And now came a scene! ‘Well done, well done, little boy! Brave boy!’ I cried, trying to catch and caress him; but he would not be caught. Never before or since have I seen anything like so passionate a revulsion from the depths of despair to exultant, triumphant, uncontrollable joy. He flashed and darted hither and thither as if fairly demented, screaming and shouting, swirling round and round in giddy loops and circles like a leaf in a whirlwind, lying down, and rolling over and over, sidewise and heels over head, and pouring forth a tumultuous flood of hysterical cries and sobs and gasping mutterings.
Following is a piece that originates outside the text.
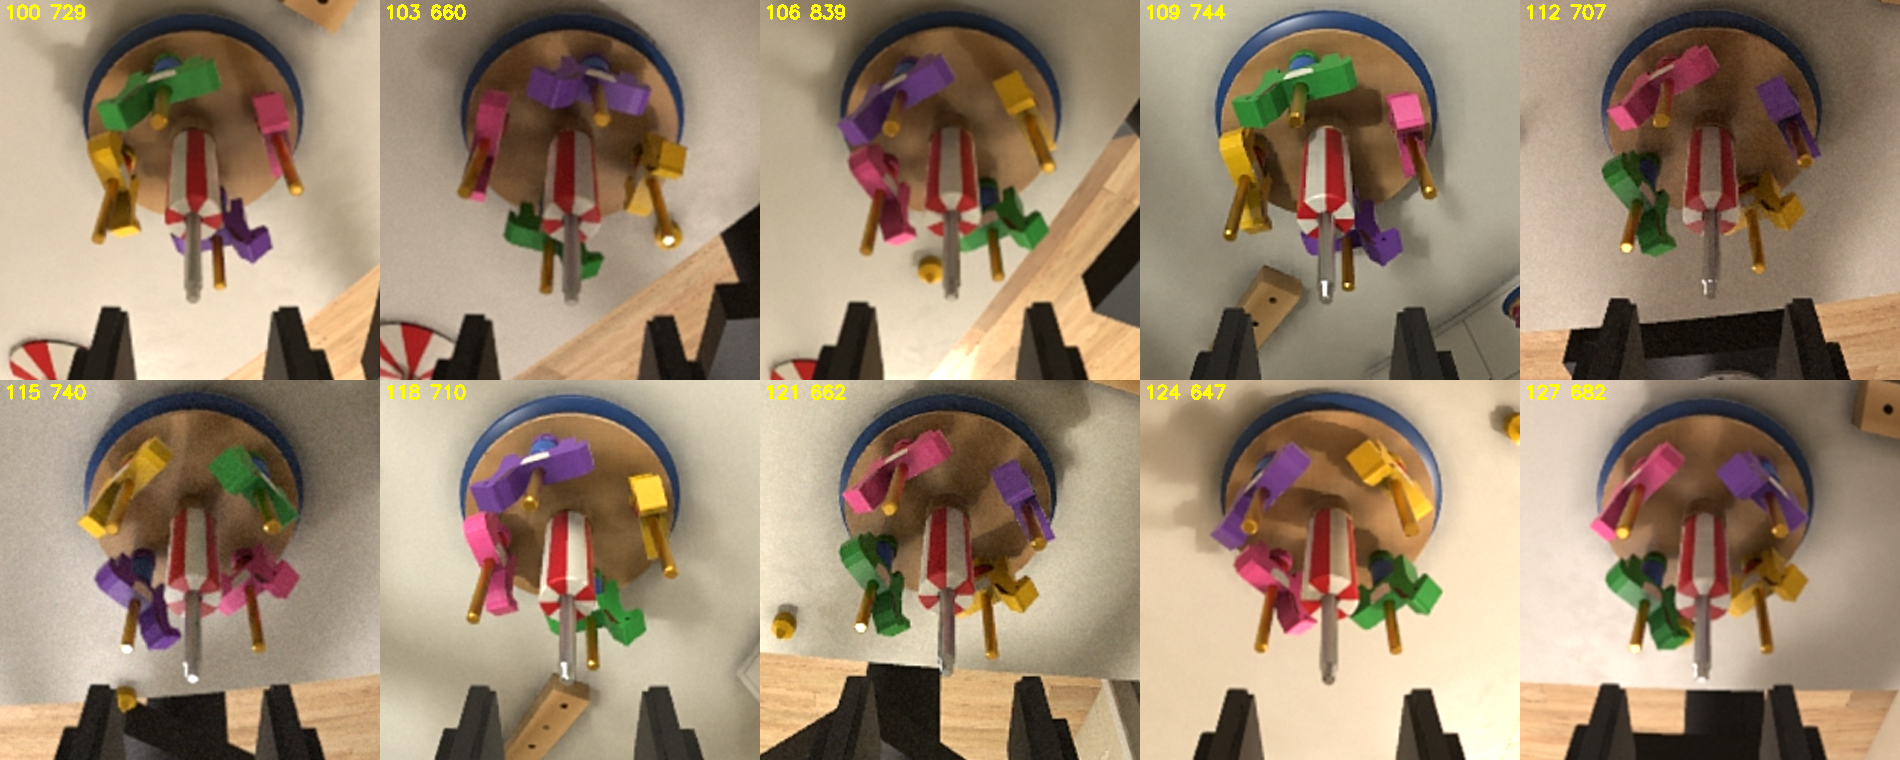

When I ran up to him to shake him, fearing he might die of joy, he flashed off two or three hundred yards, his feet in a mist of motion; then, turning suddenly, came back in a wild rush and launched himself at my face, almost knocking me down, all the while screeching and screaming and shouting as if saying, ‘Saved! saved! saved!’ Then away again, dropping suddenly at times with his feet in the air, trembling and fairly sobbing. Such passionate emotion was enough to kill him. Moses’ stately song of triumph after escaping the Egyptians and the Red Sea was nothing to it. Who could have guessed the capacity of the dull, enduring little fellow for all that most stirs this mortal frame? Nobody could have helped crying with him!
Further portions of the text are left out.